Pada wanita yang obesitas dan telah menopause, hormon estrogen terproduksi juga oleh kelebihan lemak pada tubuh. Hormon estrogen yang terproduksi terus menerus, sementara pada usia menopause seorang wanita tidak lagi mengalami menstruasi, tentu akan berakibat terganggunya keseimbangan hormon pada tubuh[7].
Tubuh menjadi kekurangan hormon progesteron. Selain itu, pada wanita yang obesitas juga terjadi peradangan di dalam tubuh. Peradangan ini dapat mengganggu kinerja seluruh organ. Peradangan juga menyebabkan pankreas untuk memproduksi insulin yang berlebih.
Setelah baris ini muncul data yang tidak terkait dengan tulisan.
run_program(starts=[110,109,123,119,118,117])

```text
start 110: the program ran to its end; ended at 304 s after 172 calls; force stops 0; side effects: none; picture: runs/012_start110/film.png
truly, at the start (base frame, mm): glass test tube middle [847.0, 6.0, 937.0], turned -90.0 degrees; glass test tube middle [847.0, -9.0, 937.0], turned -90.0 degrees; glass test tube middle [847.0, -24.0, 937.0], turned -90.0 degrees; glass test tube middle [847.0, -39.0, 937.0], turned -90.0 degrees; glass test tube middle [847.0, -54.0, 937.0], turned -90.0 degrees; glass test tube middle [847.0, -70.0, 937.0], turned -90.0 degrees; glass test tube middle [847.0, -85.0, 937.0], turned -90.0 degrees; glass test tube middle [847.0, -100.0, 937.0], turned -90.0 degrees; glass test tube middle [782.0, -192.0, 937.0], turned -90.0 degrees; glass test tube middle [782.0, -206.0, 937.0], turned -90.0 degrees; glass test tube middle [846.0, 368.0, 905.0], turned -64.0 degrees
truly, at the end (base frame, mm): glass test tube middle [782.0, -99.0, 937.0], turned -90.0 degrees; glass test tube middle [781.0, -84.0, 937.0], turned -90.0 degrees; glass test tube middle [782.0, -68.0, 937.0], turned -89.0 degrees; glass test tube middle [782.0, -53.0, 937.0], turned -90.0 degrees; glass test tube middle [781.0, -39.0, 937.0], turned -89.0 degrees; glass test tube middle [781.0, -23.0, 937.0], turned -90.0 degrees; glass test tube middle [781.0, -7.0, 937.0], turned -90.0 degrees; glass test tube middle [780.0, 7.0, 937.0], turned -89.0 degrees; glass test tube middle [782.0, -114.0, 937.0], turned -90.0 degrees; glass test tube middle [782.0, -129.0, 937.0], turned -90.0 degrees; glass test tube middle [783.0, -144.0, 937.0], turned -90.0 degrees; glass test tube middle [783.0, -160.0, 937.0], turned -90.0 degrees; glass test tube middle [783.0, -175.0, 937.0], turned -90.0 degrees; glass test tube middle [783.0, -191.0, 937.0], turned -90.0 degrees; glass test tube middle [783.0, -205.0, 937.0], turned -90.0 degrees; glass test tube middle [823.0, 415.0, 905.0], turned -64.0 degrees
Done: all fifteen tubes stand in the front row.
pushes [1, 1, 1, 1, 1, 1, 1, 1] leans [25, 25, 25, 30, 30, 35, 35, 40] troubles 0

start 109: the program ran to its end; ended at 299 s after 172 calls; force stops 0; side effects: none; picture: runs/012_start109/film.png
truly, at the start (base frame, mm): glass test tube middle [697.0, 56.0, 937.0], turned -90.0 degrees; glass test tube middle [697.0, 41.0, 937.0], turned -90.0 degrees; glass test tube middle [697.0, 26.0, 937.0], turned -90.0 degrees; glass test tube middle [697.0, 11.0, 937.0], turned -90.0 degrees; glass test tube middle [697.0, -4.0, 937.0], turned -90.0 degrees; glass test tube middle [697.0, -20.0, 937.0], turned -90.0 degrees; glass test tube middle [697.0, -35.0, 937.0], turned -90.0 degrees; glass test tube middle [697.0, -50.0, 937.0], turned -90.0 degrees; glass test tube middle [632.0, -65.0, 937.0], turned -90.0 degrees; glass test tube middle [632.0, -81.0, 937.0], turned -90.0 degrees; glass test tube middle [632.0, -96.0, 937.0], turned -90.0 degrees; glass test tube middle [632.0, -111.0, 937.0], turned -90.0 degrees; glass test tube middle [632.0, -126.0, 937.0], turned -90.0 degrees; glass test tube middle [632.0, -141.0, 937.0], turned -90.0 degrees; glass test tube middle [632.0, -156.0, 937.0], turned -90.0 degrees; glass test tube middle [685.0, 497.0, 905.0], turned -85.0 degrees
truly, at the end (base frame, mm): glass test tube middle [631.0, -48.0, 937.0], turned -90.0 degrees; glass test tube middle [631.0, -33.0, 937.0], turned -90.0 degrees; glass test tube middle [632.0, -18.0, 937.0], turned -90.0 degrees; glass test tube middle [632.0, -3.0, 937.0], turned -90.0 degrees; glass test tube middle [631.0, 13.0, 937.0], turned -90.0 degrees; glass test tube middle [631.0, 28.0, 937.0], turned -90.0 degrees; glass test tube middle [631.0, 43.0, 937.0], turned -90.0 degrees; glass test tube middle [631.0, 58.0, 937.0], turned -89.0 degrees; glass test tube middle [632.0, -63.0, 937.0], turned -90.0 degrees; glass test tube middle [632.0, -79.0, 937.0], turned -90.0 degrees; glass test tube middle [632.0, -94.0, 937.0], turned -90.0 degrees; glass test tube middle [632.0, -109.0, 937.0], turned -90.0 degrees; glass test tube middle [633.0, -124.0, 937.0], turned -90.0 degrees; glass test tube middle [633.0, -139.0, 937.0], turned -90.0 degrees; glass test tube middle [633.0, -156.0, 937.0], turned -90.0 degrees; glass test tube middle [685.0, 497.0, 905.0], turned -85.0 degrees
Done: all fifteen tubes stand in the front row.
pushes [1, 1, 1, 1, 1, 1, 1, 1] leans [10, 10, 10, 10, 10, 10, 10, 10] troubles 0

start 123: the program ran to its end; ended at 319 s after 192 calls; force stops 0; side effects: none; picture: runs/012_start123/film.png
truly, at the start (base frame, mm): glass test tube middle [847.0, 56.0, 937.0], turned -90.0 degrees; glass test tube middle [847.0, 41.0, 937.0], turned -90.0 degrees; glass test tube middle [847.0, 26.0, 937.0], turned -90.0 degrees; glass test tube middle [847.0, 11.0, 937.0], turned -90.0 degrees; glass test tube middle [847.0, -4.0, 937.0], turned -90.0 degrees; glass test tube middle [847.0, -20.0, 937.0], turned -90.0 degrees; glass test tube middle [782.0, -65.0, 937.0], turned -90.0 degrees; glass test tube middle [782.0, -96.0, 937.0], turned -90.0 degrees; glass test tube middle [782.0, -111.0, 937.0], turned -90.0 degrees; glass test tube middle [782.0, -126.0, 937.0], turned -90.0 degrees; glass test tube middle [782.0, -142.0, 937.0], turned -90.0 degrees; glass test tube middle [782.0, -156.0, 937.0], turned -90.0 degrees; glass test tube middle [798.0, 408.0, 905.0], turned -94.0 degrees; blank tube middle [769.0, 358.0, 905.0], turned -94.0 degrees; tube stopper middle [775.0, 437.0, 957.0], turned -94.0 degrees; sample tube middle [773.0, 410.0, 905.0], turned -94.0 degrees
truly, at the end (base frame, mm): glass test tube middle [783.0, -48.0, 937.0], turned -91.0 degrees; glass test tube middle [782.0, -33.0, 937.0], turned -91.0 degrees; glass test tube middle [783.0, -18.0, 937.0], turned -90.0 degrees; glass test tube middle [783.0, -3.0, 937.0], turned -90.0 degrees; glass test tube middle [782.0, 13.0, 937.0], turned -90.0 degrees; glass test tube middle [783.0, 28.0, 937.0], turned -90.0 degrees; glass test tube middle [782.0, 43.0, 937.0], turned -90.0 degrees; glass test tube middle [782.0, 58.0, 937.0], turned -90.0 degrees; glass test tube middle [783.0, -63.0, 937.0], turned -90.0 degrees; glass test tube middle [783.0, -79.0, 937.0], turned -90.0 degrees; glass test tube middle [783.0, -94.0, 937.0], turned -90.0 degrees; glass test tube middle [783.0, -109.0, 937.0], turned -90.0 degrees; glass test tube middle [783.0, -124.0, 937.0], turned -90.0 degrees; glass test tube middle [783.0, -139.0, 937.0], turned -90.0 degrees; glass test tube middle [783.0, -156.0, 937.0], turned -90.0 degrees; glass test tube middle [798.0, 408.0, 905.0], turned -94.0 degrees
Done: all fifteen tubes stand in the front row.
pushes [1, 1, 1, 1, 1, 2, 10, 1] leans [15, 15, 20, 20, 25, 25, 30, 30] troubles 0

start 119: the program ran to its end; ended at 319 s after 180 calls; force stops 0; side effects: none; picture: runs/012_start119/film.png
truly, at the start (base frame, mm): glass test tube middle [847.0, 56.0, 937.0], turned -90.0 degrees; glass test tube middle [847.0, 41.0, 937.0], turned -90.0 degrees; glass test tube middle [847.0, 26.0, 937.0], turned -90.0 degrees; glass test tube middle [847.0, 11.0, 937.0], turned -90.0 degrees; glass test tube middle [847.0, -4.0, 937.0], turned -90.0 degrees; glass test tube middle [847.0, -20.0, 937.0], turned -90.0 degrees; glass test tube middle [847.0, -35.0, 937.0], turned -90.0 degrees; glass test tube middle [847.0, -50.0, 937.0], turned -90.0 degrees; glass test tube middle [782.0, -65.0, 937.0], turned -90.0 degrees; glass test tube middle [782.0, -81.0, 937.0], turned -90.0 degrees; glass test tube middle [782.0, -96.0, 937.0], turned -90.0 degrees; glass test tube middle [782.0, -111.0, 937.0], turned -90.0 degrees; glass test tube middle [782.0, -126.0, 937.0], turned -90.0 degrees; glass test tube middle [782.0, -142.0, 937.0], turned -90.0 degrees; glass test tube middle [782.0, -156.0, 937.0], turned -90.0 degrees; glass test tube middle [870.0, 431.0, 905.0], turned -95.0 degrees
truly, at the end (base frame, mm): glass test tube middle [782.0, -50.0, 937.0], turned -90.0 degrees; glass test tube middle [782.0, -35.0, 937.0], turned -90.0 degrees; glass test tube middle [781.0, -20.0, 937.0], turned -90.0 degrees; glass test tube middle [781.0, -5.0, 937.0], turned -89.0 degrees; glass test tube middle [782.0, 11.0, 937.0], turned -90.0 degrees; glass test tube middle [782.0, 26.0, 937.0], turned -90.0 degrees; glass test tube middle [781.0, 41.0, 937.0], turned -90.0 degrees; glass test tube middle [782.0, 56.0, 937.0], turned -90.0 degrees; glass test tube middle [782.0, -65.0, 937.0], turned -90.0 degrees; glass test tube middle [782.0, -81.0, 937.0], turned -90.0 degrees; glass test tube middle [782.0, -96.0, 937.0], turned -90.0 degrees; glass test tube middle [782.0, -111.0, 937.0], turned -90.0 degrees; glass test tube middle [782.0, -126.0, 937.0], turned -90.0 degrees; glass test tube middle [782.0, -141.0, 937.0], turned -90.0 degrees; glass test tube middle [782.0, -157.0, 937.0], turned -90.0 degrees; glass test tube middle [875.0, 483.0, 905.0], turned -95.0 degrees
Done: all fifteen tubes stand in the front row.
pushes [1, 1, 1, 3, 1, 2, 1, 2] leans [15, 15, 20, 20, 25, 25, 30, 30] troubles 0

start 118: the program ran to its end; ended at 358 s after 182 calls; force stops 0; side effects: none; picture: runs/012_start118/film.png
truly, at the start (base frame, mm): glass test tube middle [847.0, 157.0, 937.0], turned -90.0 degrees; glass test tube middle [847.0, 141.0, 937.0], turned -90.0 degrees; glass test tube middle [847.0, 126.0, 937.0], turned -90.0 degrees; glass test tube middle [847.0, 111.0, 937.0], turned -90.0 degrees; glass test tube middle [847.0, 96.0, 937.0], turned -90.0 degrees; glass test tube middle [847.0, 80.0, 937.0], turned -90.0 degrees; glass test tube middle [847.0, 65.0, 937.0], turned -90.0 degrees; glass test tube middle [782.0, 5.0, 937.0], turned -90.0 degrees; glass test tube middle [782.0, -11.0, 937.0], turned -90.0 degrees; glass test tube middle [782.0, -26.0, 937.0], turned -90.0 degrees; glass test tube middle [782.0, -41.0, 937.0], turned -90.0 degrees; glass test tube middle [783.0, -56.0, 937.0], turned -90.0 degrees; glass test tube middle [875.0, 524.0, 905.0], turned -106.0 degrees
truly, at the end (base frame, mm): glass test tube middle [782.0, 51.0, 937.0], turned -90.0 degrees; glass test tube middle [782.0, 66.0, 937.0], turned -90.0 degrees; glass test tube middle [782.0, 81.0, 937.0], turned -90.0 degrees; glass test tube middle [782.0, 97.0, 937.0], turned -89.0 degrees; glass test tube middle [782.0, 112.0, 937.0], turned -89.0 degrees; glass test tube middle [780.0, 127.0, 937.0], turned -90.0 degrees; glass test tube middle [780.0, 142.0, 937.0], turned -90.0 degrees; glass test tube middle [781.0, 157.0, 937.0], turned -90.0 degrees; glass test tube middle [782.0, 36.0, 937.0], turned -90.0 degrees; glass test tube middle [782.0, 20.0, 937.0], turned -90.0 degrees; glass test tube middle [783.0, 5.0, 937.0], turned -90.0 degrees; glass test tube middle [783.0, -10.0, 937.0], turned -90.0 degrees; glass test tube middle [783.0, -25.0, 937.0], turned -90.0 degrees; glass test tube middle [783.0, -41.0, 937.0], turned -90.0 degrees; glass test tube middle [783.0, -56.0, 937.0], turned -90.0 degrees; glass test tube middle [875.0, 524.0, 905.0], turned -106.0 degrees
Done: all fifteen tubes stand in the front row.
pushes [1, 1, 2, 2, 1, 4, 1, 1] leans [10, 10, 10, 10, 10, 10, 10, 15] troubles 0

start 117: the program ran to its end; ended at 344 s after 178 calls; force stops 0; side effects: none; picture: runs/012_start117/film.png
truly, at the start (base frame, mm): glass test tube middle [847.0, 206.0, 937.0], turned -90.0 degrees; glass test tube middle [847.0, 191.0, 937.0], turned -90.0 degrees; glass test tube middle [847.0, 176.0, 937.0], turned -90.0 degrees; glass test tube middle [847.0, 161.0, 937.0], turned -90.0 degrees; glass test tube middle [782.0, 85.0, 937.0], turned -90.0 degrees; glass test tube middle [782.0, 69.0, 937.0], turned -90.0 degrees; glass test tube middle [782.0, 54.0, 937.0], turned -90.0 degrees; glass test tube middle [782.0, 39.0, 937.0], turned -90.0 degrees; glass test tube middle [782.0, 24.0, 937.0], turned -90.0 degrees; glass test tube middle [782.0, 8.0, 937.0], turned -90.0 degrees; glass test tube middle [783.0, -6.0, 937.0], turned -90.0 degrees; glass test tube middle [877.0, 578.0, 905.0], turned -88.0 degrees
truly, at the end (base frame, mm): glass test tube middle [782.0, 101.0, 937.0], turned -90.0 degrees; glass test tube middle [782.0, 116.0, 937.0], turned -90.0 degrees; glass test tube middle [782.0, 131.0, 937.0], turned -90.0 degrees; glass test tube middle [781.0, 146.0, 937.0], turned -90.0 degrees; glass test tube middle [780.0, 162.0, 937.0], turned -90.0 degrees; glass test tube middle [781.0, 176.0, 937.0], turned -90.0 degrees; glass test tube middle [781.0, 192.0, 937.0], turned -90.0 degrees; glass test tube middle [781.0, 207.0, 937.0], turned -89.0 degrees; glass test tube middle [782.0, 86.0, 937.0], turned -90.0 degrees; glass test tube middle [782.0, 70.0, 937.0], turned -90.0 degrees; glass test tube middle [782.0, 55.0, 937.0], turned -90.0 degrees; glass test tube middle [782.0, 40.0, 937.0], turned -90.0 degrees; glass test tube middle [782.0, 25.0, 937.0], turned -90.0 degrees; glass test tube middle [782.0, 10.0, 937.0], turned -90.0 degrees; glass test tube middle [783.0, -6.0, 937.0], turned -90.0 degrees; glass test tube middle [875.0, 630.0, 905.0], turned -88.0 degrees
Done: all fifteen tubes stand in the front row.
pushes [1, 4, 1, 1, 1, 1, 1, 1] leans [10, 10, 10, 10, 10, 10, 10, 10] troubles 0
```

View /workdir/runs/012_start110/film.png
Hormon estrogen dan insulin yang berlebih inilah yang menjadi faktor penyebab kanker rahim [8].
Untuk itu, sangat perlu dilakukan berbagai upaya agar menjaga berat badan tetap ideal. Pada wanita yang obesitas, mengurangi berat badan sebanyak 5% saja, dapat menurunkan resiko terserang penyakit kanker rahim sebanyak 56%[7].
Diet atau mengatur pola makan dapat menjadi salah satu cara untuk menjaga berat badan. Namun, apabila diet dirasa terlalu berat, dapat dilakukan pula tindakan operasi penurunan berat badan [8].
6. Menghindari resiko penyakit diabetes
Diabetes merupakan suatu penyakit yang berkaitan dengan tingginya kadar gula dalam darah. Yang mengejutkan, penderita diabetes dapat pula meningkatkan resiko penyakit kanker rahim. Bahkan, orang dengan diabetes memiliki resiko yang jauh lebih besar untuk terserang kanker rahim dibandingkan dengan orang yang tidak memiliki penyakit diabetes [17,18].
Dilaporkan bahwa orang dengan penyakit diabetes memiliki resiko 2 kali lebih besar untuk terserang penyakit kanker rahim. Bahkan, 11% dari total kasus kanker rahim dari seluruh dunia disebabkan oleh penyakit diabetes. Hal ini disebabkan karena penderita diabetes biasanya memiliki hormon dalam tubuh yang tidak seimbang [17,18].
Wanita dengan diabetes cenderung memiliki hormon insulin yang rendah. Hal inilah yang kemudian menyebabkan hormon kewanitaan, yaitu hormon estrogen menjadi lebih tinggi dan kemudian menyebabkan penyakit kanker rahim. Untuk itu, sangat perlu menghindari resiko penyakit diabetes, antara lain dengan berolahraga yang teratur dan rutin memeriksakan kadar gula dalam darah [17,18].
7. Mengonsumsi obat-obatan
Mengonsumsi obat-obatan, dalam hal ini obat prekanker, dapat menjadi salah satu cara juga untuk mencegah penyakit kanker rahim. Obat prekanker adalah obat-obatan yang dikonsumsi sebelum seseorang terindikasi memiliki penyakit kanker. Tujuannya adalah untuk mencegah sel kanker berkembang dalam tubuh [14].
Penyakit kanker rahim pada wanita erat hubungannya dengan berat badan yang berlebih atau obesitas dan diabetes. Maka obat yang dapat dikonsumsi adalah obat yang dapat mengatur atau memperlancar metabolisme glukosa dalam tubuh. Obat itu bernama metformin. Metformin sebenarnya adalah obat untuk perawatan yang umum pada penderita diabetes tipe 2 [20].
Cara kerja metformin adalah dengan mengatasi diabetes dan resistensi insulin dalam tubuh, menurunkan konsentrasi glukosa dalam darah, meningkatkan sensitisasi insulin dan mengurangi tingkat penolakan insulin dalam plasma. Metformin juga dapat menyebabkan penurunan berat badan [19,20].
8. Menerapkan gaya hidup sehat
Menerapkan gaya hidup sehat dapat dilakukan dengan berbagai cara, antara lain dengan menjaga berat badan ideal, menghindari atau mengurangi konsumsi rokok dan alkohol, menjaga kesehatan kulit serta rajin menggerakkan tubuh. Tidak harus dengan berolahraga, menggerakkan tubuh pada saat melakukan pekerjaan di kantor maupun di rumah pun dapat menjadi faktor pencegah penyakit kanker rahim [9,10].